Sabtu, 04 Februari 2023 - 08:57 WIB
loading...
Kisah Pakubuwono III Dikejar Putri Madura Sambil Menghunus 2 Pusaka, Lari Terbirit-birit hingga Celananya Lepas
Pakubowono III. Foto/rodovid.org
A A A
Bertahta pada usia masih 17 tahun, Pakubuwono III atau Sri Susuhunan Pakubuwono III merupakan raja Jawa pertama yang dilantik oleh kompeni Belanda. Ia didudukan ke atas singgasana karena ayahnya, yakni Pakubuwono II dalam keadaan sakit keras dan wafat.



Pada masa pemerintahan Pakubuwono III (1749-1788), keraton Surakarta Hadiningrat diwarnai banyak konflik. Pangeran Mangkubumi, adik dari Pakubuwono II, tiba-tiba memberontak. Pakubuwono III terdesak.



Dengan bantuan Belanda, Pangeran Mangkubumi berhasil mendapatkan wilayah kekuasaan di Yogyakarta. Ia pun bertahta sebagai Sultan Hamengkubuwono yang pertama (1749-1792).



Pemberontakan juga dilakukan Raden Mas Said atau Pangeran Sambernyawa, yakni keponakan Pakubuwono II. Pemberontakan membuahkan sebagian wilayah di Surakarta dan Raden Mas Said dianugerahi gelar Mangkunegara I (1757-1795).

Namun yang paling menarik adalah terjadinya peristiwa percekcokan rumah tangga Pakubuwono III. Dalam Babad Prayud karya Yasadipura disebutkan bagaimana raja Jawa itu berniat menceraikan istrinya, karena tidak kunjung memperoleh keturunan.

Kanjeng Ratu Kencana yang berasal dari Madura, dinikahi Raden Mas Suryadi (nama kecil Pakubuwono III) saat Raden Mas Suryadi masih berstatus pangeran.

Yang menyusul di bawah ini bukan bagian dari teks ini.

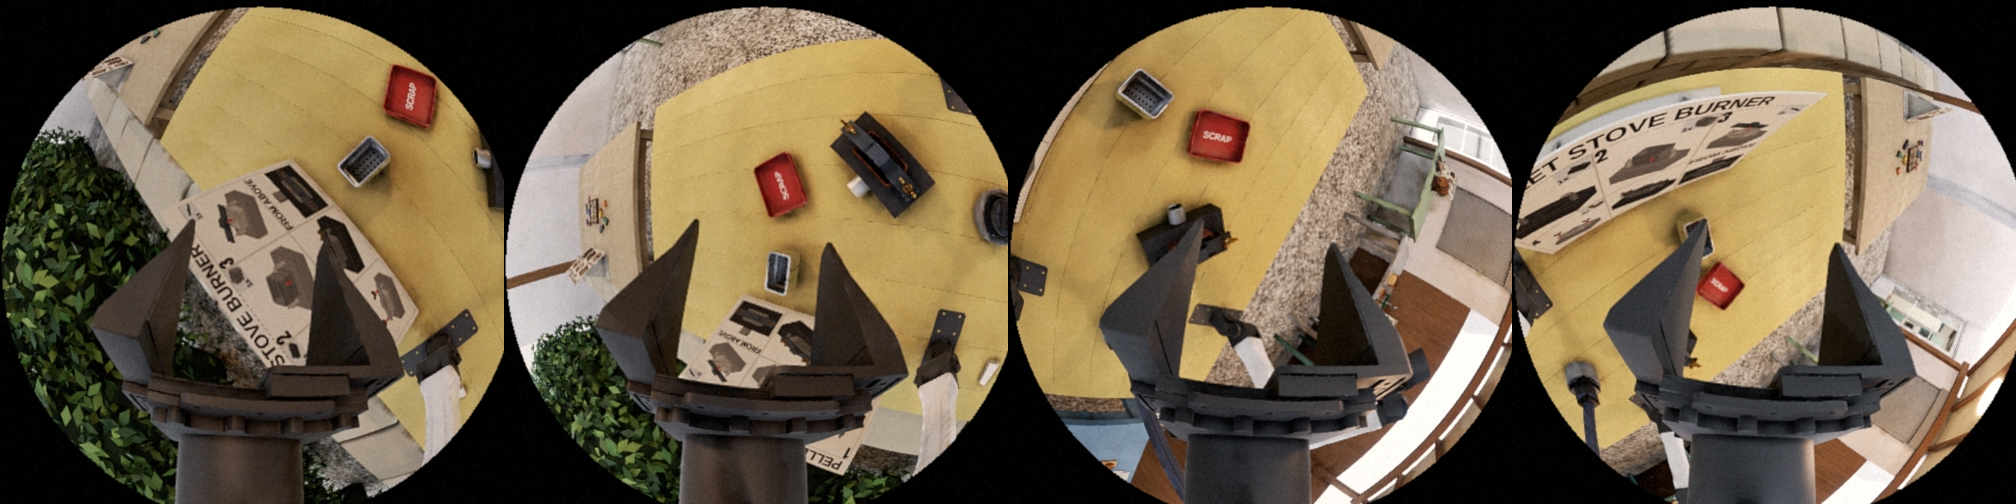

Keduanya menikah sejak tahun 1748 dan selama Pakubuwono III memerintah 13 tahun, sang ratu belum juga dikaruniai anak. Sementara Pakubuwono III sudah mendambakan hadirnya pewaris kerajaan.

Gelagat Pakubuwono III yang ingin cerai sekaligus mencari ratu pengganti, tercium. Hubungan suami istri itu pun jadi tegang. Saat pejabat tinggi Kompeni Belanda Huprup Beman diminta bantuan untuk memulangkan Kanjeng Ratu Kencana ke Madura, Sang Ratu sontak meradang.

Di halaman istana kerajaan, Ratu Kencana mempertontonkan kenekatan gaya Madura. Keris Kiai Bojiparang dan Kiai Urubjingga dihunus. Begitu juga pistol Kiai Kancaka Rupakinca. Ia menantang suaminya bertempur.



Pakubuwono III yang hanya diiringi tiga abdi dalem terkejut dan sekaligus merasa tersudut. Raja pun memilih kabur. Dalam buku Jawa On The Subject of Java yang mengutip isi Babad Prayud menuliskan, raja berusaha naik tembok istana sebelah timur yang sebelumnya sudah dipasang tangga oleh abdi dalem.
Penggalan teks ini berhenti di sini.